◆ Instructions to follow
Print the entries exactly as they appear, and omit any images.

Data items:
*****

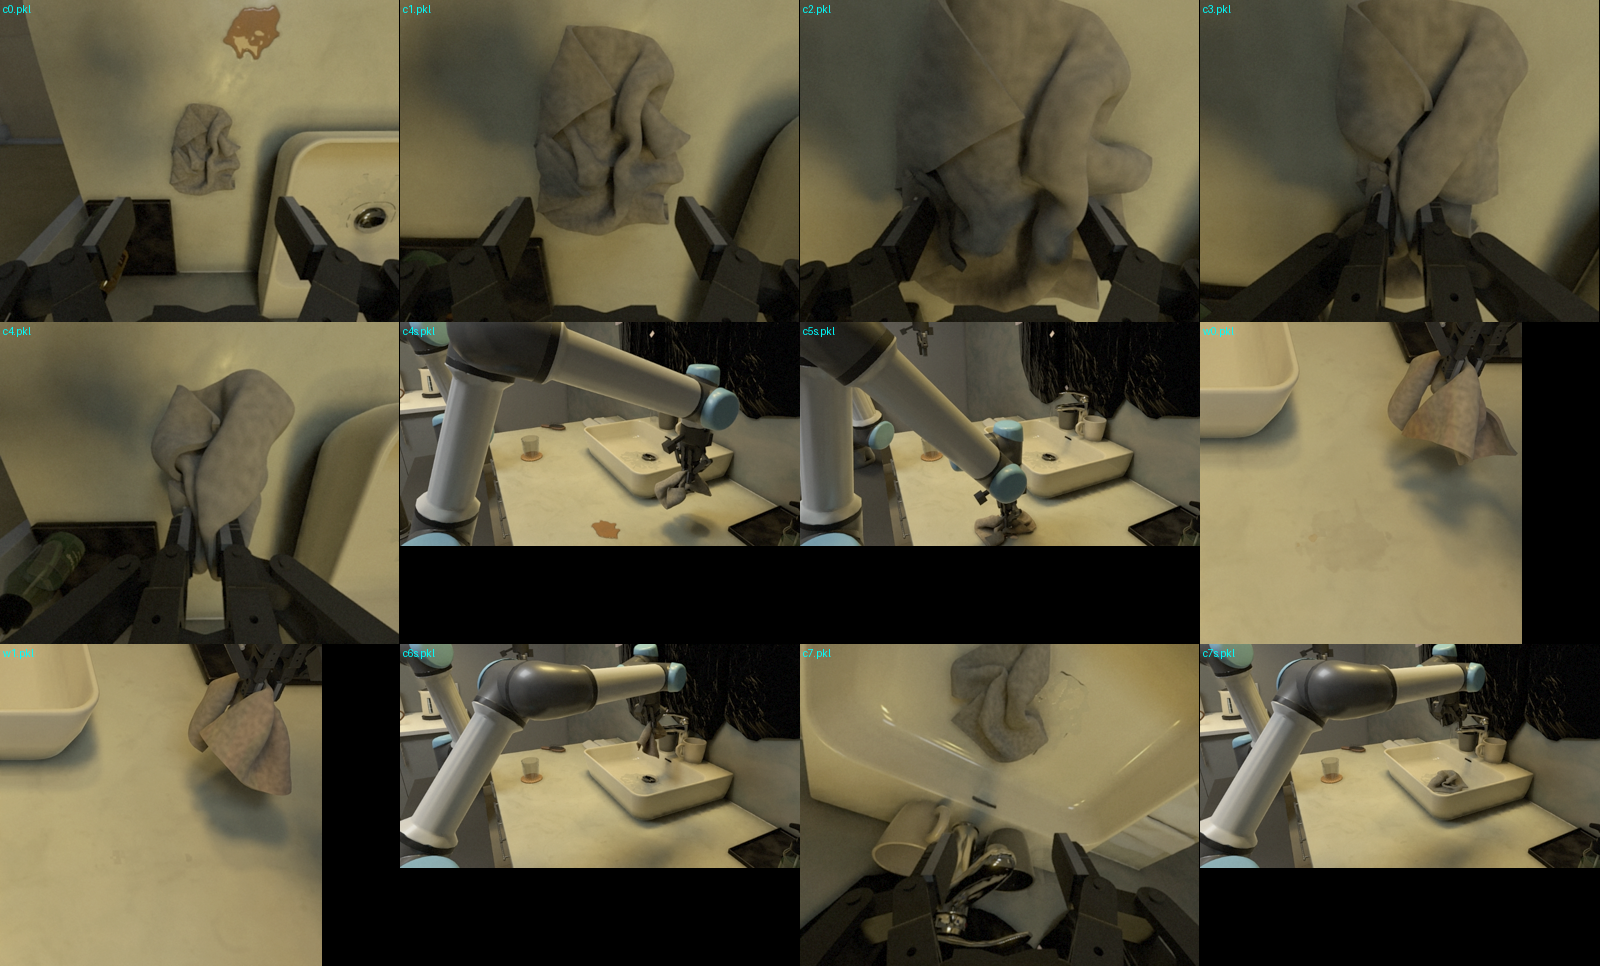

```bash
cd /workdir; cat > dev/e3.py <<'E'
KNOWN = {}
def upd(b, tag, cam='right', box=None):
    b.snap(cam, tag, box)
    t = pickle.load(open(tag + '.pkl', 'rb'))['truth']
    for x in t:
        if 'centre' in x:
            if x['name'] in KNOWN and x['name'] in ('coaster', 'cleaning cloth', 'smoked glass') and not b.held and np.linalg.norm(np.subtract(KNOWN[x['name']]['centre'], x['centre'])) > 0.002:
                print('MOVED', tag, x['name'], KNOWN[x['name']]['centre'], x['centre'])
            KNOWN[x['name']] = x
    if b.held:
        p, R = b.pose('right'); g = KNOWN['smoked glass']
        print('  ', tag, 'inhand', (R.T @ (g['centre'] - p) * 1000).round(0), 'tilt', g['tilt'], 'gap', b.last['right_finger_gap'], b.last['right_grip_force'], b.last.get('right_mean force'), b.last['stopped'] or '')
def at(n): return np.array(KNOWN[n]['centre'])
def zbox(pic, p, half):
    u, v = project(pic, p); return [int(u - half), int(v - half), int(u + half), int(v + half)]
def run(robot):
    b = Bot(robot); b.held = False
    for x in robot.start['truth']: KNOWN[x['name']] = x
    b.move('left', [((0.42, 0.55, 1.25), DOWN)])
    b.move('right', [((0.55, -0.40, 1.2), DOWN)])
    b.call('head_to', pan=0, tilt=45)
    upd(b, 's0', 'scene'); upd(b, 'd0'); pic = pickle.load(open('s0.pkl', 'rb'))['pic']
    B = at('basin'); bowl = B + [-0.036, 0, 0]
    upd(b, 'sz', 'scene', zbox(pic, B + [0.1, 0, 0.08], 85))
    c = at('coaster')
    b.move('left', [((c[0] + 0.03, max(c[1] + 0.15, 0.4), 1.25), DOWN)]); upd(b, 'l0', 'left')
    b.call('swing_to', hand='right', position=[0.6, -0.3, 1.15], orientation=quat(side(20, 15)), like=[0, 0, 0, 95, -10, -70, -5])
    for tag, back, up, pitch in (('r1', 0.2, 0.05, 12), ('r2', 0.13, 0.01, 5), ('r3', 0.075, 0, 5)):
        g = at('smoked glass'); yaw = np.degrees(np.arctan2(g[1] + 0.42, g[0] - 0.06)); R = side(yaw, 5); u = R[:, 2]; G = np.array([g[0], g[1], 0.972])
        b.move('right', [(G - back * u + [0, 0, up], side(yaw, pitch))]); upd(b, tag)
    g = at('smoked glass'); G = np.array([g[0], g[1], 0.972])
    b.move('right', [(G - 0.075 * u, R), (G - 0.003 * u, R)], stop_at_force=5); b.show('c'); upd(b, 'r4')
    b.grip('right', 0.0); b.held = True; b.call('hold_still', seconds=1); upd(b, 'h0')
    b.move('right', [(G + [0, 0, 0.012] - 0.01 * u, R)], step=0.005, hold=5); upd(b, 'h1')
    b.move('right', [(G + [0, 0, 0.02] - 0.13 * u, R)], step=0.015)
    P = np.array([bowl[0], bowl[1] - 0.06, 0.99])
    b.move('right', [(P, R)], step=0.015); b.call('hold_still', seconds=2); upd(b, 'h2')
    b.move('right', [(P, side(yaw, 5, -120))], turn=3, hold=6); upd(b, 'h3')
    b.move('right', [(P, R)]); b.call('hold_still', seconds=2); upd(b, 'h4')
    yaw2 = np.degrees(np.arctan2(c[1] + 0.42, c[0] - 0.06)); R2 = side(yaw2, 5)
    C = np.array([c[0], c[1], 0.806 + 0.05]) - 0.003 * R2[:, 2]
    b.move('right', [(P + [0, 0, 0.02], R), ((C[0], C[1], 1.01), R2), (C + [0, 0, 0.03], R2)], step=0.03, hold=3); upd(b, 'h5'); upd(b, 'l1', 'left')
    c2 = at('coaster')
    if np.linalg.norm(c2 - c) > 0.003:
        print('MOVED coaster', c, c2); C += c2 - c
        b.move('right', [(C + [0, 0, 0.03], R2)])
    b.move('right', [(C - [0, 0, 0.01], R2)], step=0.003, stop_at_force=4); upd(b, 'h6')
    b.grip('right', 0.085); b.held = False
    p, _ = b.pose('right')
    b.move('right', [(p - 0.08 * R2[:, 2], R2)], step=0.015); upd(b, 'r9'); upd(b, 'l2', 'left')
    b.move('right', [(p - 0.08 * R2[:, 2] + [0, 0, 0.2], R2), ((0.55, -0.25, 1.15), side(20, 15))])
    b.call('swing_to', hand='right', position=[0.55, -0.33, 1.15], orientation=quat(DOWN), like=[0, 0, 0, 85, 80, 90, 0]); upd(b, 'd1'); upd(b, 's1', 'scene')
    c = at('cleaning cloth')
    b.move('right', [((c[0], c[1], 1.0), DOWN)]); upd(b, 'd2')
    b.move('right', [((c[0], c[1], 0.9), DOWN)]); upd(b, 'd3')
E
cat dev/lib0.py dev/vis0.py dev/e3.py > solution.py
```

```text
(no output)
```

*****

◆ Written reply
```bash
cd /workdir; cat > dev/e3.py <<'E'
KNOWN = {}
def upd(b, tag, cam='right', box=None):
    b.snap(cam, tag, box)
    t = pickle.load(open(tag + '.pkl', 'rb'))['truth']
    for x in t:
        if 'centre' in x:
            if x['name'] in KNOWN and x['name'] in ('coaster', 'cleaning cloth', 'smoked glass') and not b.held and np.linalg.norm(np.subtract(KNOWN[x['name']]['centre'], x['centre'])) > 0.002:
                print('MOVED', tag, x['name'], KNOWN[x['name']]['centre'], x['centre'])
            KNOWN[x['name']] = x
    if b.held:
        p, R = b.pose('right'); g = KNOWN['smoked glass']
        print('  ', tag, 'inhand', (R.T @ (g['centre'] - p) * 1000).round(0), 'tilt', g['tilt'], 'gap', b.last['right_finger_gap'], b.last['right_grip_force'], b.last.get('right_mean force'), b.last['stopped'] or '')
def at(n): return np.array(KNOWN[n]['centre'])
def zbox(pic, p, half):
    u, v = project(pic, p); return [int(u - half), int(v - half), int(u + half), int(v + half)]
def run(robot):
    b = Bot(robot); b.held = False
    for x in robot.start['truth']: KNOWN[x['name']] = x
    b.move('left', [((0.42, 0.55, 1.25), DOWN)])
    b.move('right', [((0.55, -0.40, 1.2), DOWN)])
    b.call('head_to', pan=0, tilt=45)
    upd(b, 's0', 'scene'); upd(b, 'd0'); pic = pickle.load(open('s0.pkl', 'rb'))['pic']
    B = at('basin'); bowl = B + [-0.036, 0, 0]
    upd(b, 'sz', 'scene', zbox(pic, B + [0.1, 0, 0.08], 85))
    c = at('coaster')
    b.move('left', [((c[0] + 0.03, max(c[1] + 0.15, 0.4), 1.25), DOWN)]); upd(b, 'l0', 'left')
    b.call('swing_to', hand='right', position=[0.6, -0.3, 1.15], orientation=quat(side(20, 15)), like=[0, 0, 0, 95, -10, -70, -5])
    for tag, back, up, pitch in (('r1', 0.2, 0.05, 12), ('r2', 0.13, 0.01, 5), ('r3', 0.075, 0, 5)):
        g = at('smoked glass'); yaw = np.degrees(np.arctan2(g[1] + 0.42, g[0] - 0.06)); R = side(yaw, 5); u = R[:, 2]; G = np.array([g[0], g[1], 0.972])
        b.move('right', [(G - back * u + [0, 0, up], side(yaw, pitch))]); upd(b, tag)
    g = at('smoked glass'); G = np.array([g[0], g[1], 0.972])
    b.move('right', [(G - 0.075 * u, R), (G - 0.003 * u, R)], stop_at_force=5); b.show('c'); upd(b, 'r4')
    b.grip('right', 0.0); b.held = True; b.call('hold_still', seconds=1); upd(b, 'h0')
    b.move('right', [(G + [0, 0, 0.012] - 0.01 * u, R)], step=0.005, hold=5); upd(b, 'h1')
    b.move('right', [(G + [0, 0, 0.02] - 0.13 * u, R)], step=0.015)
    P = np.array([bowl[0], bowl[1] - 0.06, 0.99])
    b.move('right', [(P, R)], step=0.015); b.call('hold_still', seconds=2); upd(b, 'h2')
    b.move('right', [(P, side(yaw, 5, -120))], turn=3, hold=6); upd(b, 'h3')
    b.move('right', [(P, R)]); b.call('hold_still', seconds=2); upd(b, 'h4')
    yaw2 = np.degrees(np.arctan2(c[1] + 0.42, c[0] - 0.06)); R2 = side(yaw2, 5)
    C = np.array([c[0], c[1], 0.806 + 0.05]) - 0.003 * R2[:, 2]
    b.move('right', [(P + [0, 0, 0.02], R), ((C[0], C[1], 1.01), R2), (C + [0, 0, 0.03], R2)], step=0.03, hold=3); upd(b, 'h5'); upd(b, 'l1', 'left')
    c2 = at('coaster')
    if np.linalg.norm(c2 - c) > 0.003:
        print('MOVED coaster', c, c2); C += c2 - c
        b.move('right', [(C + [0, 0, 0.03], R2)])
    b.move('right', [(C - [0, 0, 0.01], R2)], step=0.003, stop_at_force=4); upd(b, 'h6')
    b.grip('right', 0.085); b.held = False
    p, _ = b.pose('right')
    b.move('right', [(p - 0.08 * R2[:, 2], R2)], step=0.015); upd(b, 'r9'); upd(b, 'l2', 'left')
    b.move('right', [(p - 0.08 * R2[:, 2] + [0, 0, 0.2], R2), ((0.55, -0.25, 1.15), side(20, 15))])
    b.call('swing_to', hand='right', position=[0.55, -0.33, 1.15], orientation=quat(DOWN), like=[0, 0, 0, 85, 80, 90, 0]); upd(b, 'd1'); upd(b, 's1', 'scene')
    c = at('cleaning cloth')
    b.move('right', [((c[0], c[1], 1.0), DOWN)]); upd(b, 'd2')
    b.move('right', [((c[0], c[1], 0.9), DOWN)]); upd(b, 'd3')
E
cat dev/lib0.py dev/vis0.py dev/e3.py > solution.py
```

```text
(no output)
```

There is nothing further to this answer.